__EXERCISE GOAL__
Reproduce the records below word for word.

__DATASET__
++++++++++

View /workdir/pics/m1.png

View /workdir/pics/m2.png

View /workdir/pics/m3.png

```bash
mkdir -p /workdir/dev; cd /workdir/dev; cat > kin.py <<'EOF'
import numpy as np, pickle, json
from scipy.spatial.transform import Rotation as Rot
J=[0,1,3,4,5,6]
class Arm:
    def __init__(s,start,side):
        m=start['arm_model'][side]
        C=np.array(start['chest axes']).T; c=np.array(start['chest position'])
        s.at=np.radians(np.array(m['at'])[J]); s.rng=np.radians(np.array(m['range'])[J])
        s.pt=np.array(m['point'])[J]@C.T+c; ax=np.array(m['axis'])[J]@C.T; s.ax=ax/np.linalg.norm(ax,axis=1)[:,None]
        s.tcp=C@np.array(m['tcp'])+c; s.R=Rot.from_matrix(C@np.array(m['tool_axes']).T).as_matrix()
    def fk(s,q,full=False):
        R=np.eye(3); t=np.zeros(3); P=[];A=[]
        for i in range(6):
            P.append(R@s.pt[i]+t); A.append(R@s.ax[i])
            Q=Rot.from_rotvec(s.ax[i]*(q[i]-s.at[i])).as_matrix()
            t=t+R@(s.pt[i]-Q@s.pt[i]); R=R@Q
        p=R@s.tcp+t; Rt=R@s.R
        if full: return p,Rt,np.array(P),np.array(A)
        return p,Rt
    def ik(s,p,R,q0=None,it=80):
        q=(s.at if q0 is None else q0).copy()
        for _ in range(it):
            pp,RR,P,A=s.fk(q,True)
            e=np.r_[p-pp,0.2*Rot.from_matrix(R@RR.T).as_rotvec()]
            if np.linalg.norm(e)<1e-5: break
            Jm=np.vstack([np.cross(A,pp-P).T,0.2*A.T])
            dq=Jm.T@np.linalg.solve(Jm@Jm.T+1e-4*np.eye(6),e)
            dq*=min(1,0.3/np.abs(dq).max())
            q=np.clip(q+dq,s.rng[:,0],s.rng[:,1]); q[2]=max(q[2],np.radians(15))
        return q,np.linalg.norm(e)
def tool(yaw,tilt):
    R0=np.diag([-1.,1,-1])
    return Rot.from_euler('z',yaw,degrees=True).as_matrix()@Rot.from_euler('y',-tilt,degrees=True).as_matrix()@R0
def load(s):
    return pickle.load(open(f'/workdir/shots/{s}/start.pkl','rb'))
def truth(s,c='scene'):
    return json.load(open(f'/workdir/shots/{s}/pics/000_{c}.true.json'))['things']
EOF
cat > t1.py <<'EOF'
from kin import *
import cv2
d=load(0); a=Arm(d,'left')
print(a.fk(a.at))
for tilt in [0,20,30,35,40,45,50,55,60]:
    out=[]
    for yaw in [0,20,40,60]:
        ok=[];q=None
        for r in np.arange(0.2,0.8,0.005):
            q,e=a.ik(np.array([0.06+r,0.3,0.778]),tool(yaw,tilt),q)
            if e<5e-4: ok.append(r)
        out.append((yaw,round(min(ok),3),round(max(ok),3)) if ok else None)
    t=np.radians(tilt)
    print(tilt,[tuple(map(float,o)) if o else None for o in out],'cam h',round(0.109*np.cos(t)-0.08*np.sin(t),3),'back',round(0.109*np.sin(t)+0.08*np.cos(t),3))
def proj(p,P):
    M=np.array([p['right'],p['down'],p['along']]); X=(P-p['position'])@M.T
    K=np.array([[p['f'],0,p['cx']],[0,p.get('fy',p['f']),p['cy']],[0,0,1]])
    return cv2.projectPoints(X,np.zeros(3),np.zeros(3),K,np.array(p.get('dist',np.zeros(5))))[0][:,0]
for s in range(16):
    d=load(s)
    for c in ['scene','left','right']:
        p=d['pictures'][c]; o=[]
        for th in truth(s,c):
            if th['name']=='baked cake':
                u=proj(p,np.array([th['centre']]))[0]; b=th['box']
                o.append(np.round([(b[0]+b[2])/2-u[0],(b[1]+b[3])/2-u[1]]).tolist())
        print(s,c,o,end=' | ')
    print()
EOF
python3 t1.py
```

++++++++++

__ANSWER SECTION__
View /workdir/pics/m1.png

View /workdir/pics/m2.png

View /workdir/pics/m3.png

```bash
mkdir -p /workdir/dev; cd /workdir/dev; cat > kin.py <<'EOF'
import numpy as np, pickle, json
from scipy.spatial.transform import Rotation as Rot
J=[0,1,3,4,5,6]
class Arm:
    def __init__(s,start,side):
        m=start['arm_model'][side]
        C=np.array(start['chest axes']).T; c=np.array(start['chest position'])
        s.at=np.radians(np.array(m['at'])[J]); s.rng=np.radians(np.array(m['range'])[J])
        s.pt=np.array(m['point'])[J]@C.T+c; ax=np.array(m['axis'])[J]@C.T; s.ax=ax/np.linalg.norm(ax,axis=1)[:,None]
        s.tcp=C@np.array(m['tcp'])+c; s.R=Rot.from_matrix(C@np.array(m['tool_axes']).T).as_matrix()
    def fk(s,q,full=False):
        R=np.eye(3); t=np.zeros(3); P=[];A=[]
        for i in range(6):
            P.append(R@s.pt[i]+t); A.append(R@s.ax[i])
            Q=Rot.from_rotvec(s.ax[i]*(q[i]-s.at[i])).as_matrix()
            t=t+R@(s.pt[i]-Q@s.pt[i]); R=R@Q
        p=R@s.tcp+t; Rt=R@s.R
        if full: return p,Rt,np.array(P),np.array(A)
        return p,Rt
    def ik(s,p,R,q0=None,it=80):
        q=(s.at if q0 is None else q0).copy()
        for _ in range(it):
            pp,RR,P,A=s.fk(q,True)
            e=np.r_[p-pp,0.2*Rot.from_matrix(R@RR.T).as_rotvec()]
            if np.linalg.norm(e)<1e-5: break
            Jm=np.vstack([np.cross(A,pp-P).T,0.2*A.T])
            dq=Jm.T@np.linalg.solve(Jm@Jm.T+1e-4*np.eye(6),e)
            dq*=min(1,0.3/np.abs(dq).max())
            q=np.clip(q+dq,s.rng[:,0],s.rng[:,1]); q[2]=max(q[2],np.radians(15))
        return q,np.linalg.norm(e)
def tool(yaw,tilt):
    R0=np.diag([-1.,1,-1])
    return Rot.from_euler('z',yaw,degrees=True).as_matrix()@Rot.from_euler('y',-tilt,degrees=True).as_matrix()@R0
def load(s):
    return pickle.load(open(f'/workdir/shots/{s}/start.pkl','rb'))
def truth(s,c='scene'):
    return json.load(open(f'/workdir/shots/{s}/pics/000_{c}.true.json'))['things']
EOF
cat > t1.py <<'EOF'
from kin import *
import cv2
d=load(0); a=Arm(d,'left')
print(a.fk(a.at))
for tilt in [0,20,30,35,40,45,50,55,60]:
    out=[]
    for yaw in [0,20,40,60]:
        ok=[];q=None
        for r in np.arange(0.2,0.8,0.005):
            q,e=a.ik(np.array([0.06+r,0.3,0.778]),tool(yaw,tilt),q)
            if e<5e-4: ok.append(r)
        out.append((yaw,round(min(ok),3),round(max(ok),3)) if ok else None)
    t=np.radians(tilt)
    print(tilt,[tuple(map(float,o)) if o else None for o in out],'cam h',round(0.109*np.cos(t)-0.08*np.sin(t),3),'back',round(0.109*np.sin(t)+0.08*np.cos(t),3))
def proj(p,P):
    M=np.array([p['right'],p['down'],p['along']]); X=(P-p['position'])@M.T
    K=np.array([[p['f'],0,p['cx']],[0,p.get('fy',p['f']),p['cy']],[0,0,1]])
    return cv2.projectPoints(X,np.zeros(3),np.zeros(3),K,np.array(p.get('dist',np.zeros(5))))[0][:,0]
for s in range(16):
    d=load(s)
    for c in ['scene','left','right']:
        p=d['pictures'][c]; o=[]
        for th in truth(s,c):
            if th['name']=='baked cake':
                u=proj(p,np.array([th['centre']]))[0]; b=th['box']
                o.append(np.round([(b[0]+b[2])/2-u[0],(b[1]+b[3])/2-u[1]]).tolist())
        print(s,c,o,end=' | ')
    print()
EOF
python3 t1.py
```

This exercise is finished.